Procédure devant la cour :
Par une requête enregistrée le 11 janvier 2016, la société Grenke Location, représentée par MeA..., demande à la cour :
1°) d'annuler le jugement du tribunal administratif de Strasbourg ;
2°) de condamner l'établissement d'hébergement pour personnes âgées dépendantes de Faye l'Abesse, d'une part, à lui verser les sommes de 1 133 euros au titre du contrat n° 068 5924 et de 2 794,86 euros au titre du contrat n° 068 5926, augmentées des intérêts au taux légal à compter du 23 octobre 2010 et jusqu'au complet paiement, ainsi que la capitalisation des intérêts, d'autre part, à lui restituer les matériels pris en location ;
3°) de mettre à la charge de l'établissement d'hébergement pour personnes âgées dépendantes une somme de 1 500 euros au titre de l'article L. 761-1 du code de justice administrative.
Elle soutient que :
- contrairement à ce qu'a jugé le tribunal administratif, elle a précisé le fondement de sa demande qui tient dans les contrats signés avec l'établissement d'hébergement pour personnes âgées dépendantes ;
- les contrats ont été prorogés jusqu'au 31 décembre 2012 et l'EHPAD était dès lors tenu au paiement des loyers qui ne sont pas prescrits ;
- l'EHPAD devra également restituer les matériels conformément à l'article 15 des conditions générales du contrat.
Par ordonnance du 8 juillet 2016, la clôture d'instruction a été prononcée au 11 août 2016 à 16 heures.
Vu les autres pièces du dossier.
Vu :
- le code des marchés publics ;
- la loi n° 2001-1168 du 11 décembre 2001 ;
- le code de justice administrative.
Les parties ont été régulièrement averties du jour de l'audience.
Ont été entendus au cours de l'audience publique :
- le rapport de Mme Stefanski, président,
- et les conclusions de M. Favret, rapporteur public.
Considérant ce qui suit :
1. La société Grenke Location et l'établissement d'hébergement pour personnes âgées dépendantes de Faye l'Abesse ont conclu le 1er mars 2007 deux contrats de location de longue durée pour une durée de soixante-trois mois moyennant 21 loyers trimestriels.

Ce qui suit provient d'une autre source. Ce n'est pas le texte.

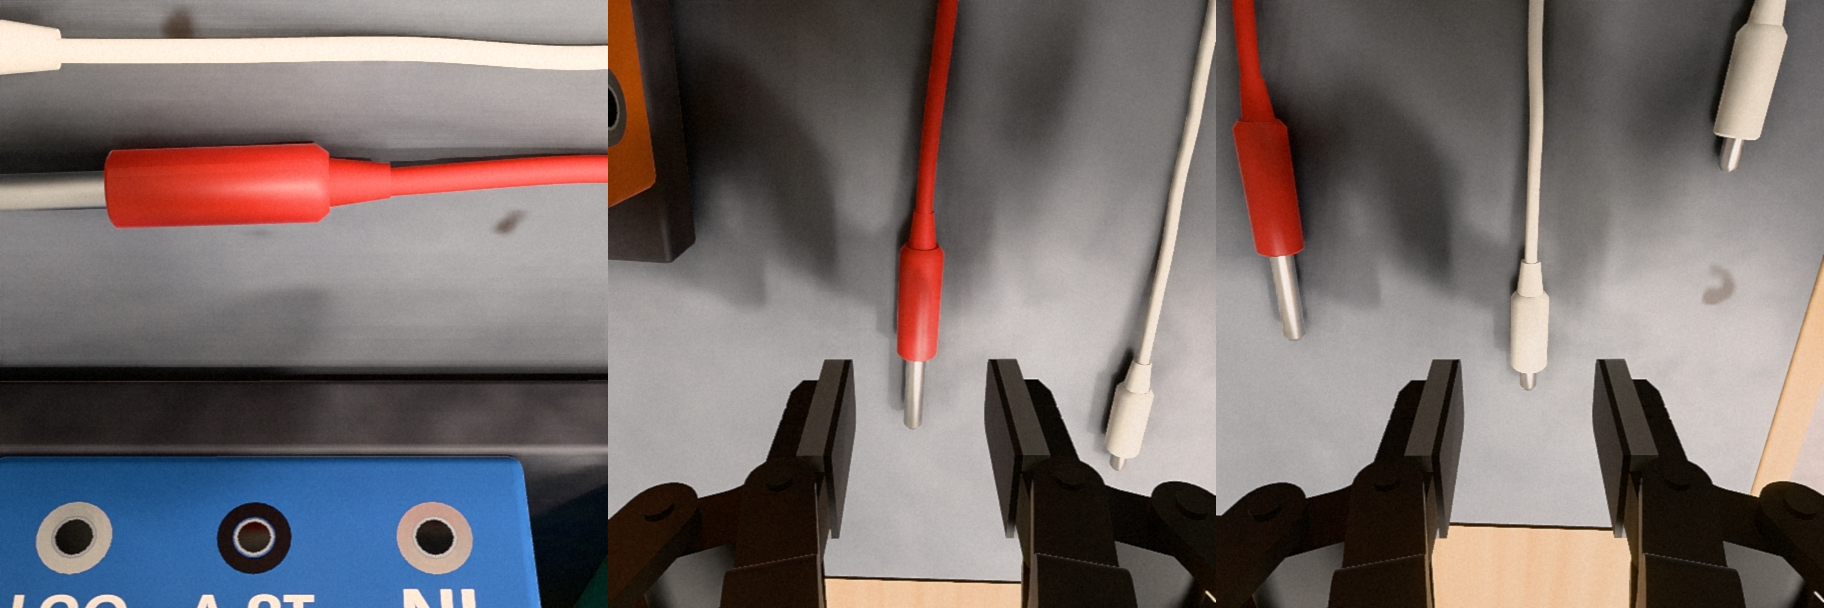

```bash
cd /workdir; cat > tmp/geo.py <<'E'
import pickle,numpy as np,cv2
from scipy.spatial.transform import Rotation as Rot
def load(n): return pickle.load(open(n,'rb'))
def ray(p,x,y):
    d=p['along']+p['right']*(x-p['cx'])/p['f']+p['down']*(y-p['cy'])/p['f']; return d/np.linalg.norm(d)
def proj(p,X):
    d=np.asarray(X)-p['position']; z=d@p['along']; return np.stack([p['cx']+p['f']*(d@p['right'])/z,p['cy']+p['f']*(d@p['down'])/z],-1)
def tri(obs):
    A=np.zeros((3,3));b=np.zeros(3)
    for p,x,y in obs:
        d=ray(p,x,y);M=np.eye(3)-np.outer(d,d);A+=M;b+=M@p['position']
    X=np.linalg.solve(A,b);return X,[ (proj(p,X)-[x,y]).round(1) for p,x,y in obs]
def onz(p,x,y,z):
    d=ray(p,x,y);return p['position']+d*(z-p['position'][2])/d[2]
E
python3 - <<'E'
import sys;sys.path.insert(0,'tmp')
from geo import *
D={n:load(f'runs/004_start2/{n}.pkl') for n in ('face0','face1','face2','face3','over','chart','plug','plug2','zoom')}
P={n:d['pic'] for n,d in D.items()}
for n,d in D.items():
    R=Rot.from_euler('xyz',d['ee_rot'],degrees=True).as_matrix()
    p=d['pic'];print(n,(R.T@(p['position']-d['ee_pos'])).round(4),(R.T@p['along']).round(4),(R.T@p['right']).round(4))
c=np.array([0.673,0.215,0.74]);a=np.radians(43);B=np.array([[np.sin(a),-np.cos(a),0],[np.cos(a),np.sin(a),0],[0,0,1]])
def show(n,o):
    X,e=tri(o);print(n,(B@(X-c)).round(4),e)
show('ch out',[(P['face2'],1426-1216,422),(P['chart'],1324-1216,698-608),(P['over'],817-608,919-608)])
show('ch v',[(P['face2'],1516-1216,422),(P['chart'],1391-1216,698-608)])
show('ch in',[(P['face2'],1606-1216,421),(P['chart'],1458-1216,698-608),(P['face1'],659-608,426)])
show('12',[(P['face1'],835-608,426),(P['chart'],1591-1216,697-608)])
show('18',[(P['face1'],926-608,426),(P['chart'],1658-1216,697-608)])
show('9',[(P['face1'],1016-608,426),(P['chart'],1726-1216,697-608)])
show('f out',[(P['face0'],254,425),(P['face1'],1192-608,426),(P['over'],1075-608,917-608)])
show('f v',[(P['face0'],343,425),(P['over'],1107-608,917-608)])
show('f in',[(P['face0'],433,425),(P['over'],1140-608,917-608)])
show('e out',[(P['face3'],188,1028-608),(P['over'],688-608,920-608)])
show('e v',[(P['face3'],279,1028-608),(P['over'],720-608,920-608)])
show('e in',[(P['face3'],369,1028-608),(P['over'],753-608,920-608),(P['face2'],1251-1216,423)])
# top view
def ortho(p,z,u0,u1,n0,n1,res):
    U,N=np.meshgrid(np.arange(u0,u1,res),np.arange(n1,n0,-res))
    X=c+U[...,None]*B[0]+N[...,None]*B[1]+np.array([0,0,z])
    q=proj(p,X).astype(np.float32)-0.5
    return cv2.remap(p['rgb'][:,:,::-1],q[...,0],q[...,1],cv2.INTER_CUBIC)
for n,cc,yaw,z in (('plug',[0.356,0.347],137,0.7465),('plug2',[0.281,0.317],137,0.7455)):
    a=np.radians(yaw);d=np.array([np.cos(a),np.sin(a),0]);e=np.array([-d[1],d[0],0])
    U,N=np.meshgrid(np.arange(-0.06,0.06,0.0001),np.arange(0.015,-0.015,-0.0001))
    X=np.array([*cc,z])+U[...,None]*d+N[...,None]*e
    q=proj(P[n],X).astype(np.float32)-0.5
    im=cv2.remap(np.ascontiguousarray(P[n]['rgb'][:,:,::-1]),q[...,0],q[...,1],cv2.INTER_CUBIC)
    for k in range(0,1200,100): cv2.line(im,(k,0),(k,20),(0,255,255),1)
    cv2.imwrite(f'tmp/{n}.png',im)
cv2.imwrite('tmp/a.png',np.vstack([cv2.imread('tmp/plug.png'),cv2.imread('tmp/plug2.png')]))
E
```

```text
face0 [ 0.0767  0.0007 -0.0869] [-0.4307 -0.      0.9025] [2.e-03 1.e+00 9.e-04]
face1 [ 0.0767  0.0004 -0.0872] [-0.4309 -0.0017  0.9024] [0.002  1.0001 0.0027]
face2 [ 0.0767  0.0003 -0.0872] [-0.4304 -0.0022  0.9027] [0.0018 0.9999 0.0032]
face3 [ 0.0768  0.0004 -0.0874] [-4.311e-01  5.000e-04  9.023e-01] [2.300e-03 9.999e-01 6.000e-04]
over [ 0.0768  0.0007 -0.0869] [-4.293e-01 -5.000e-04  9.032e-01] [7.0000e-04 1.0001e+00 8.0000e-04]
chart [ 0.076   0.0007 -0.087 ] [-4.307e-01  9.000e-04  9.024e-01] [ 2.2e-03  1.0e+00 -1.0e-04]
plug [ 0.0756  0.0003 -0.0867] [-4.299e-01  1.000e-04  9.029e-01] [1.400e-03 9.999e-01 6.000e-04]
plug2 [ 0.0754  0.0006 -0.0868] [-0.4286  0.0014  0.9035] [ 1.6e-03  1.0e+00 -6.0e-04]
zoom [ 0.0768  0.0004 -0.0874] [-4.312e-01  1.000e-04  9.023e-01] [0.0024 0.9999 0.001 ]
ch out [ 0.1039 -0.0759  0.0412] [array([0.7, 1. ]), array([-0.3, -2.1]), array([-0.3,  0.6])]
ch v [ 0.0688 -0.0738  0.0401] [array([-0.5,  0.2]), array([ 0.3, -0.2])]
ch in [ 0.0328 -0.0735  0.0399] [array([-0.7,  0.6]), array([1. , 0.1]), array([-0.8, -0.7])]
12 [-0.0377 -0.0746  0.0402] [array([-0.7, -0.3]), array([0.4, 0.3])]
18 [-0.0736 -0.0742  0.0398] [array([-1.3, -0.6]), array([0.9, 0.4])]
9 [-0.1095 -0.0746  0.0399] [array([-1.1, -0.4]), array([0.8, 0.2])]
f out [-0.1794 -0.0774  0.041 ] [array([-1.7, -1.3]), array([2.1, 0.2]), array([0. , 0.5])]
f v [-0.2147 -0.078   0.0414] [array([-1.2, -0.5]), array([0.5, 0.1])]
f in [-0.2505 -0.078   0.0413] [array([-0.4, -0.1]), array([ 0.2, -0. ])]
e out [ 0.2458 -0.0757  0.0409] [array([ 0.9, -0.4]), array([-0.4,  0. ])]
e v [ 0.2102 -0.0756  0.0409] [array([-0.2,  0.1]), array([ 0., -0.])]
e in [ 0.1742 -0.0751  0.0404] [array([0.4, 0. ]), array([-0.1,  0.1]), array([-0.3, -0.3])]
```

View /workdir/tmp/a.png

Le contrat n° 068 5924 portait sur un serveur et un ordinateur pour un loyer de 377,67 euros TTC et le contrat n° 068 5926 portait sur la location d'un photocopieur pour un loyer de 931,62 euros TTC.
2. Il n'est pas contesté qu'à leur terme, le 30 juin 2012, les deux contrats ont fait l'objet d'une prorogation tacite pour 6 mois, jusqu'au 31 décembre 2012, en application de leurs stipulations. L'établissement d'hébergement pour personnes âgées dépendantes a néanmoins cessé de payer les loyers des deux contrats à compter du 1er avril 2012.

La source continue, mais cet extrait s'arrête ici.